If it be a fact—I rather think that it is—that this would not touch the question of apprenticeship in general, but would only give some relief to parents who are in a position to apprentice their children to a professional man, that is really a very much weaker case, because I am inclined to think that parents who are in a position to do that are not likely to be influenced very much by a contribution in the shape of an extra allowance on Income Tax. The hon. Member for Wavertree (Mr. Cleary) spoke of this as an ordinary act of justice and an instance of class legislation. I do not think that that is quite a fair description of the present position. But if it is class legislation which he has in mind the Amendment might fairly be described as class legislation, because it gives a greater advantage to the richer man than it does to the poorer man; the advantage is Income Tax on £50. If a man is well enough off to be paying the full 4s. 6d. on the £50 he is going to get a great deal more than a poorer man, who is only going to get the advantage of 1s. 6d. on his £50. So that I think that between the richer and poorer recipient of this benefit it favours just in the wrong direction; it gives the greater favour to the people who have the least need of it.

Are we going to put anything right if we accept the Amendment? Would it not be clearly inconsistent to say that an allowance shall be given to a parent who is going to put his child to a vocational training and at the same time deny it to a man who is apprenticing his child to a trade? The boy who is articled has got a career in front of him; he has his foot on the lowest rung of the ladder. What about the boy who would like to have that but cannot find the position; the boy whose parents would be very glad to pay a premium if they could get someone to take him. Are you not going to set up fresh injustices and anomalies if you give this allowance in the case of one who has his foot on the ladder and deny it to the one who cannot get his foot on any ladder at all. If you were to grant this concession, would you not have a claim to extend the provision to the parent of an unemployed boy? I do not think that I am stretching my imagination when I suggest that that would be the next thing to be asked, because it has been put forward by the hon. Member for Ebbw Vale (Mr. Bevan) in an Amendment he has put down to that effect, which has not been discussed.

Suppose the concession were given would it stop there?
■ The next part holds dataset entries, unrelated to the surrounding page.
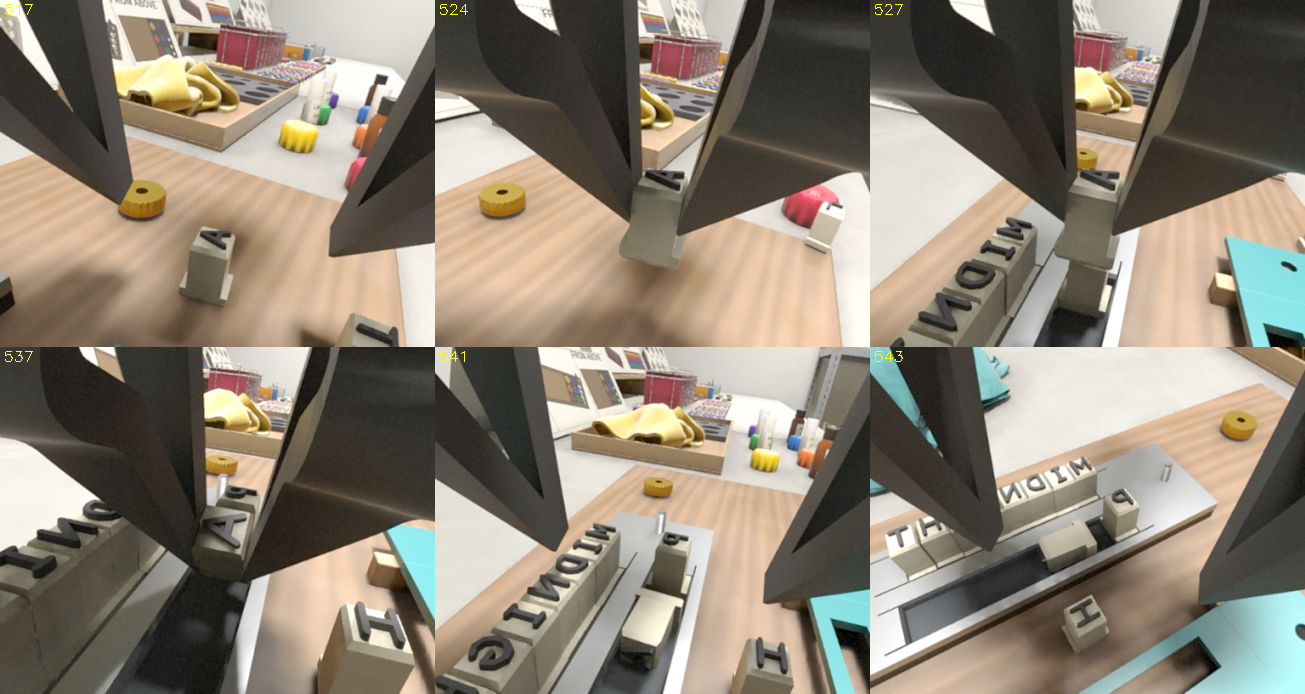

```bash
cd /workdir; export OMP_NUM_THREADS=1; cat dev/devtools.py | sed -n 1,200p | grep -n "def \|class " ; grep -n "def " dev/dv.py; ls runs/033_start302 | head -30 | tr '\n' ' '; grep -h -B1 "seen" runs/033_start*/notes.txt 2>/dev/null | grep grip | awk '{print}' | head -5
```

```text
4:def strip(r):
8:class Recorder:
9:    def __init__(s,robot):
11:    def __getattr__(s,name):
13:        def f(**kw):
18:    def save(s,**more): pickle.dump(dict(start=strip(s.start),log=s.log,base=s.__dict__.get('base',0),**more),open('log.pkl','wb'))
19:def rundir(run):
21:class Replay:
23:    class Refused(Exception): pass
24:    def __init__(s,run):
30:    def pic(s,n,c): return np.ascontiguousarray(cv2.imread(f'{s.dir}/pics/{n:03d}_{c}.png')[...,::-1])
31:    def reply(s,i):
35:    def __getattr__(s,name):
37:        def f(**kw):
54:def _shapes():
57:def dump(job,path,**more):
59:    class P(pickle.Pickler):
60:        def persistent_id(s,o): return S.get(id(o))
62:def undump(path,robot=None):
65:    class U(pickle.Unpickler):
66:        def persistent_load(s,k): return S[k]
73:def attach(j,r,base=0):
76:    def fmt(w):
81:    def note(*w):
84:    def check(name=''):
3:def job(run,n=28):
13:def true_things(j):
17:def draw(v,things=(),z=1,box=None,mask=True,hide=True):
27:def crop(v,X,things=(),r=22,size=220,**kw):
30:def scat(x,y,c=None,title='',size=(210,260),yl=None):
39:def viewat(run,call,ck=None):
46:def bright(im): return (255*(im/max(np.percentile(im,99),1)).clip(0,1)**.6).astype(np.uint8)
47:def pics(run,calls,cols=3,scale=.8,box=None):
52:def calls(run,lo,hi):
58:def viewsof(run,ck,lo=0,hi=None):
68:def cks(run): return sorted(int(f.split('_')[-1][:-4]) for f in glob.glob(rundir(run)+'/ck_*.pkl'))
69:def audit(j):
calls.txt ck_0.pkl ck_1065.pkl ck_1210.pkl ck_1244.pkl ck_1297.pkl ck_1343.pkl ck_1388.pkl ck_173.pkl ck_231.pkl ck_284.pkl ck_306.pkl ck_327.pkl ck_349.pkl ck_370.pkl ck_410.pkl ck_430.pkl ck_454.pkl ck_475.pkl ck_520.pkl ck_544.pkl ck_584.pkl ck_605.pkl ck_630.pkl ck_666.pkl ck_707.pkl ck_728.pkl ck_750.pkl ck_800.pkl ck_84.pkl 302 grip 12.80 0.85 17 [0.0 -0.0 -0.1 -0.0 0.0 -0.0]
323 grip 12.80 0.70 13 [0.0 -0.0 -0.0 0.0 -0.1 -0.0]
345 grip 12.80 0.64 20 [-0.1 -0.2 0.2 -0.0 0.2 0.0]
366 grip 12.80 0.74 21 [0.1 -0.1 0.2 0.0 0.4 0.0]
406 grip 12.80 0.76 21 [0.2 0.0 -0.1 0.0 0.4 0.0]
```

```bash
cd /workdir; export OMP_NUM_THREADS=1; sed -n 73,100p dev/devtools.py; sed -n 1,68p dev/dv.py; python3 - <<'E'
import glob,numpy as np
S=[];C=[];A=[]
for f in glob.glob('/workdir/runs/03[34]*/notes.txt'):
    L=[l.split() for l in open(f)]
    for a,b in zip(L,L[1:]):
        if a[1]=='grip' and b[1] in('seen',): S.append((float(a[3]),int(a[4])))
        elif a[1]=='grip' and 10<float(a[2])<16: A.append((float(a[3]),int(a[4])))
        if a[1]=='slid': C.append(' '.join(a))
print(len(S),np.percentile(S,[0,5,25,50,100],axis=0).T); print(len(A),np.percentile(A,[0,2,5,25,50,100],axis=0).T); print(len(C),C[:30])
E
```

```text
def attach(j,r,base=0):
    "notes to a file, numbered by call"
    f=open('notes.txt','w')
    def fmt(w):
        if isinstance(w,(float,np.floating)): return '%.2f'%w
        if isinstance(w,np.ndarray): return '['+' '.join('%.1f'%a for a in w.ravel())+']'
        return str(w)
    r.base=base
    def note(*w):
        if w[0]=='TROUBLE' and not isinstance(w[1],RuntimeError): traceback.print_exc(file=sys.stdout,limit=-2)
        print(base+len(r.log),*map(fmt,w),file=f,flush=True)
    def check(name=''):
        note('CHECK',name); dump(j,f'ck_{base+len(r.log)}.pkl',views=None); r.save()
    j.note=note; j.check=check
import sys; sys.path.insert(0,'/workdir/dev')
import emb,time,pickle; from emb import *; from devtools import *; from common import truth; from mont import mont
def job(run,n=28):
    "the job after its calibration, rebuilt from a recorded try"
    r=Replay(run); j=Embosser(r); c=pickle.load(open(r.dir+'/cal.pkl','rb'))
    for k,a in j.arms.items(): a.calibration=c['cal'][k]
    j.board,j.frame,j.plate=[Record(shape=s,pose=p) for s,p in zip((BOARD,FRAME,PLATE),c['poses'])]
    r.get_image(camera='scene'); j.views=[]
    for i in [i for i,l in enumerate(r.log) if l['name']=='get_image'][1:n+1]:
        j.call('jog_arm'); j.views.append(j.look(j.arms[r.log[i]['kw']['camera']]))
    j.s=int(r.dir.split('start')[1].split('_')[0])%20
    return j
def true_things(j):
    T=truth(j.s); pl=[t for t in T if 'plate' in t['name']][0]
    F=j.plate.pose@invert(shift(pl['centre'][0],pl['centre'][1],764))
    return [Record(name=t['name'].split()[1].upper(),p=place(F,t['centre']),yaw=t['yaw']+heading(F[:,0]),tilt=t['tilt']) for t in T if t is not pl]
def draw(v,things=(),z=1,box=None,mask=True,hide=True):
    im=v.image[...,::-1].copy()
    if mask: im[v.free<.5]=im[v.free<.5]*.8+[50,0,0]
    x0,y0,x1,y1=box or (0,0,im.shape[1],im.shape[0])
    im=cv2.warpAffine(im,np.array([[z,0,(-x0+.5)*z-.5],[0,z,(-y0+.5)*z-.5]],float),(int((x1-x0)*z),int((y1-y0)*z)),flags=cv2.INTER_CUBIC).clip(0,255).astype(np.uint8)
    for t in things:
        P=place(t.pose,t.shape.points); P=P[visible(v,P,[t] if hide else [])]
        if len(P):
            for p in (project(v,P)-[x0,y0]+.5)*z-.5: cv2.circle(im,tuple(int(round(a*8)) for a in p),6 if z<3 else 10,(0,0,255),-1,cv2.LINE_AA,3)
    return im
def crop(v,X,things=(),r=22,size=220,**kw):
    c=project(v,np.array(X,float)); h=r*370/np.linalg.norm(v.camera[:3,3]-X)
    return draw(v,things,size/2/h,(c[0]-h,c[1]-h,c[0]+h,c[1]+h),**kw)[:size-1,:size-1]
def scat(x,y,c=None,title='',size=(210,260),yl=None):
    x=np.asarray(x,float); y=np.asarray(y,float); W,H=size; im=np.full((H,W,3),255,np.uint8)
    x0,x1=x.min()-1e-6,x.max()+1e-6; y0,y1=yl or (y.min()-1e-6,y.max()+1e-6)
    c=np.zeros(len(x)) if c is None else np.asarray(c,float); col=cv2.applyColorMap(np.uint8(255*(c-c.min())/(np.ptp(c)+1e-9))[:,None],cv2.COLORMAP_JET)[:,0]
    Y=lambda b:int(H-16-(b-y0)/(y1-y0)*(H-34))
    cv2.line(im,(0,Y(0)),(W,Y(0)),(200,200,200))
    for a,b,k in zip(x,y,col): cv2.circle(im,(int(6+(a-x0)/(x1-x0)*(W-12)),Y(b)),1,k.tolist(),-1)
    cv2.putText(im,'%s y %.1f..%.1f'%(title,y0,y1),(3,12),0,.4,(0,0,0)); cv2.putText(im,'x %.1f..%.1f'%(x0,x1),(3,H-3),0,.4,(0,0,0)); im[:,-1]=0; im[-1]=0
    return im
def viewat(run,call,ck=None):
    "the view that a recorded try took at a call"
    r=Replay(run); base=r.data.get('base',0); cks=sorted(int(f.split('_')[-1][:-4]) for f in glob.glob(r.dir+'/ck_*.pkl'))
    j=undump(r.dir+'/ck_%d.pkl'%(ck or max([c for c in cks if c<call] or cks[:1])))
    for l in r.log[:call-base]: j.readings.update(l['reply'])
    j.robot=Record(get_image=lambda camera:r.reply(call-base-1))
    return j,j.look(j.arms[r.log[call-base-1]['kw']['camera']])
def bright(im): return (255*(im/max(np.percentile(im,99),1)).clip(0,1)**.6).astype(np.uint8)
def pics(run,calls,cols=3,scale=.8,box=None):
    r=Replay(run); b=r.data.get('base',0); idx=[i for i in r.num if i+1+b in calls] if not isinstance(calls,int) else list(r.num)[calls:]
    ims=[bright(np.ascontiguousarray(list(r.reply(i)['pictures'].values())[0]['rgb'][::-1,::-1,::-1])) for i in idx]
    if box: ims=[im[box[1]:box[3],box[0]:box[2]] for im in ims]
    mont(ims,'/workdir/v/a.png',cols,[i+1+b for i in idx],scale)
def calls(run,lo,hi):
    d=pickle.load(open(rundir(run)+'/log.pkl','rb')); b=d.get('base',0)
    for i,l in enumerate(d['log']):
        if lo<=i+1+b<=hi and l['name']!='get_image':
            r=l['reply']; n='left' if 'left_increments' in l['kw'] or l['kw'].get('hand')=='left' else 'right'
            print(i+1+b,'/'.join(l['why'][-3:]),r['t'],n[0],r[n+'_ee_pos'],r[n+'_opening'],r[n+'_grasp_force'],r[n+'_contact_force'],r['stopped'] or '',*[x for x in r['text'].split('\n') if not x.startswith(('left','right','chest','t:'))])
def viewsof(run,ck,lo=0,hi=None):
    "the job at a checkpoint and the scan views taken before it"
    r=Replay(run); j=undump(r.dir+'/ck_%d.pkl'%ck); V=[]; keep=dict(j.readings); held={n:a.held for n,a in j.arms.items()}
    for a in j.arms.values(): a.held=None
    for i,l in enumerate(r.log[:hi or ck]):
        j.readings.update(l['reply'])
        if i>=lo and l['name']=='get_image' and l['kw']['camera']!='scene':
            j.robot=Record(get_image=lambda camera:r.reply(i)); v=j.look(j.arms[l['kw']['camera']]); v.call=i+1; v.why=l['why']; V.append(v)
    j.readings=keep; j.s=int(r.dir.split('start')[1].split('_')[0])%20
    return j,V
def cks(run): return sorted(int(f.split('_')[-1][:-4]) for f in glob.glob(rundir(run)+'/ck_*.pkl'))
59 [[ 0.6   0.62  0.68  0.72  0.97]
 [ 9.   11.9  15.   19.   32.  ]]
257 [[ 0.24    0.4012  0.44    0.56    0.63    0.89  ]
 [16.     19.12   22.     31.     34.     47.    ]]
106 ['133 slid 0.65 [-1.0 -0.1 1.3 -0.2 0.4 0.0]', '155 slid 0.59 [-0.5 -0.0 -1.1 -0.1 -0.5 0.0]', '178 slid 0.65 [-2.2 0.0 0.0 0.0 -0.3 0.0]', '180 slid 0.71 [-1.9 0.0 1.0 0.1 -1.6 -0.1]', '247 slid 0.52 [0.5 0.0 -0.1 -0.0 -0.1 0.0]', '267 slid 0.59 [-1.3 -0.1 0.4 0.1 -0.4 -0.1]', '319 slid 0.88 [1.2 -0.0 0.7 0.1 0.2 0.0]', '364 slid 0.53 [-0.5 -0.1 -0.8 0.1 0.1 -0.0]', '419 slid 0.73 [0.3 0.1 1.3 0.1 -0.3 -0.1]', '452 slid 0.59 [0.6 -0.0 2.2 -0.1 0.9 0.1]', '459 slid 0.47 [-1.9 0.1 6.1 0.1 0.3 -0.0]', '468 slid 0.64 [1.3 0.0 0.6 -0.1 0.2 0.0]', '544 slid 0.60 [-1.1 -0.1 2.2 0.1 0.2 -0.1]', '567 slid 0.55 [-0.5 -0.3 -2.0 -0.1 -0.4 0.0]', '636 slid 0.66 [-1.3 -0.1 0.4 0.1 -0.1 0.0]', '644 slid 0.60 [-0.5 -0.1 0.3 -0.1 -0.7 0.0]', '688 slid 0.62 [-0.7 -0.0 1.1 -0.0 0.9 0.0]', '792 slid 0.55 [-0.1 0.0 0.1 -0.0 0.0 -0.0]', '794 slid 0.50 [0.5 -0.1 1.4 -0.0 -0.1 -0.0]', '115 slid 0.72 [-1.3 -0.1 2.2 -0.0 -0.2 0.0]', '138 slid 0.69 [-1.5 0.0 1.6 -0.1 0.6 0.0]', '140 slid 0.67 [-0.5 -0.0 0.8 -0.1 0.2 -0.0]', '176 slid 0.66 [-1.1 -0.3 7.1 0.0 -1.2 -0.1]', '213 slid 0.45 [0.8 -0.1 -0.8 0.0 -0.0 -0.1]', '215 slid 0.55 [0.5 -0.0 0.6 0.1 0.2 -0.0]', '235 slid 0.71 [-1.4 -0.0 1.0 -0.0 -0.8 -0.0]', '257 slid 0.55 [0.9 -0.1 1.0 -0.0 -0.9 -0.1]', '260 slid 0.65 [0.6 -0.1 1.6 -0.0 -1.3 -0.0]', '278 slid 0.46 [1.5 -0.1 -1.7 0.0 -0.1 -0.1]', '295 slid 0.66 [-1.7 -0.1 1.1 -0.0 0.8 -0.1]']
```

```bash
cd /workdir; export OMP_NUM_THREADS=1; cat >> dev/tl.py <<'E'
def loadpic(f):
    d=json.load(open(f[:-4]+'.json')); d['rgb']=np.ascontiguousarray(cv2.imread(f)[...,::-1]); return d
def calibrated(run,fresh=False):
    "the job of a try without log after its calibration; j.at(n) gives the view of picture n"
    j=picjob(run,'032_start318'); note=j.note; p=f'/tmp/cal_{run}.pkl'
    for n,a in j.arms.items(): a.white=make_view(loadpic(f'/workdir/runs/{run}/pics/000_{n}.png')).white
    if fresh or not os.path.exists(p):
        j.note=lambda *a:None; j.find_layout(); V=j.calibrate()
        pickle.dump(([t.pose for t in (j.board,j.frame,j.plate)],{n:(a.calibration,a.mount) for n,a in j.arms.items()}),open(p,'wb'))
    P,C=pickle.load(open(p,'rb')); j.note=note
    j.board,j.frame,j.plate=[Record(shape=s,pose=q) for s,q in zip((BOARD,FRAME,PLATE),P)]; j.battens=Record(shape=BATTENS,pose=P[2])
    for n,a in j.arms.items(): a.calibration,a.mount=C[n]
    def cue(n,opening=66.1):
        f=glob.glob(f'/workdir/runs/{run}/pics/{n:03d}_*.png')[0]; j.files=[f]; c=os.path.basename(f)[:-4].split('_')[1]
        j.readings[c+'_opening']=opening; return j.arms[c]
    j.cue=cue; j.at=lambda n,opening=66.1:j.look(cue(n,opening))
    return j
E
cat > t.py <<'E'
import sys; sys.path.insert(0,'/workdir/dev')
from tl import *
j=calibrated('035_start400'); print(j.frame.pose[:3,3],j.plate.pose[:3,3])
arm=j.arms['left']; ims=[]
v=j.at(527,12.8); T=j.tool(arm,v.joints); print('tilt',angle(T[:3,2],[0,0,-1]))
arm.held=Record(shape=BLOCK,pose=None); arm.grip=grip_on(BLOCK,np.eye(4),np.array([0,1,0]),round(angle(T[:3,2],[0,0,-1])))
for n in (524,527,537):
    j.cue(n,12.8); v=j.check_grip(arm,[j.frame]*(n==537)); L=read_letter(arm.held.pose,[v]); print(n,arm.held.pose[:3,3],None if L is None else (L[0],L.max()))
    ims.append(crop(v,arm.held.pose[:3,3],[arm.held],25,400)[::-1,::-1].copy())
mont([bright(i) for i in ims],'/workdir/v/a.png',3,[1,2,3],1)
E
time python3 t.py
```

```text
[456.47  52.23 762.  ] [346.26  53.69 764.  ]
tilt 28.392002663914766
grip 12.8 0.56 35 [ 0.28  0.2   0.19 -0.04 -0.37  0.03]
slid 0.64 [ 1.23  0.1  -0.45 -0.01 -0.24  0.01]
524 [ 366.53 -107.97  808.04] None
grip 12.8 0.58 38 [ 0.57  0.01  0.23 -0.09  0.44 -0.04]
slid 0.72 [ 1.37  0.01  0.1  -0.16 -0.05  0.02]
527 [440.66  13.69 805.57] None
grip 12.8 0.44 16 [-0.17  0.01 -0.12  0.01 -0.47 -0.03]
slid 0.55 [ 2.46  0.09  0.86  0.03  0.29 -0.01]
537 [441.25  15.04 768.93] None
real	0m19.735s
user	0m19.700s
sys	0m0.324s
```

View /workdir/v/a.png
Can you distinguish between the parents of a child who is unable to find employment and the parents of a child who does not want to find employment, whose parents prefer him to stay at home? Shall we not presently come to a position where all unemployed juveniles, whatever be the reasons for their unemployment, would be the subject of a claim on behalf of their parents for the allowance? If you get to that position, then it would be extremely difficult to resist the further claim that the allowance for a dependent relative, which is £25, should be raised to £50. That, again, is the subject of another Amendment.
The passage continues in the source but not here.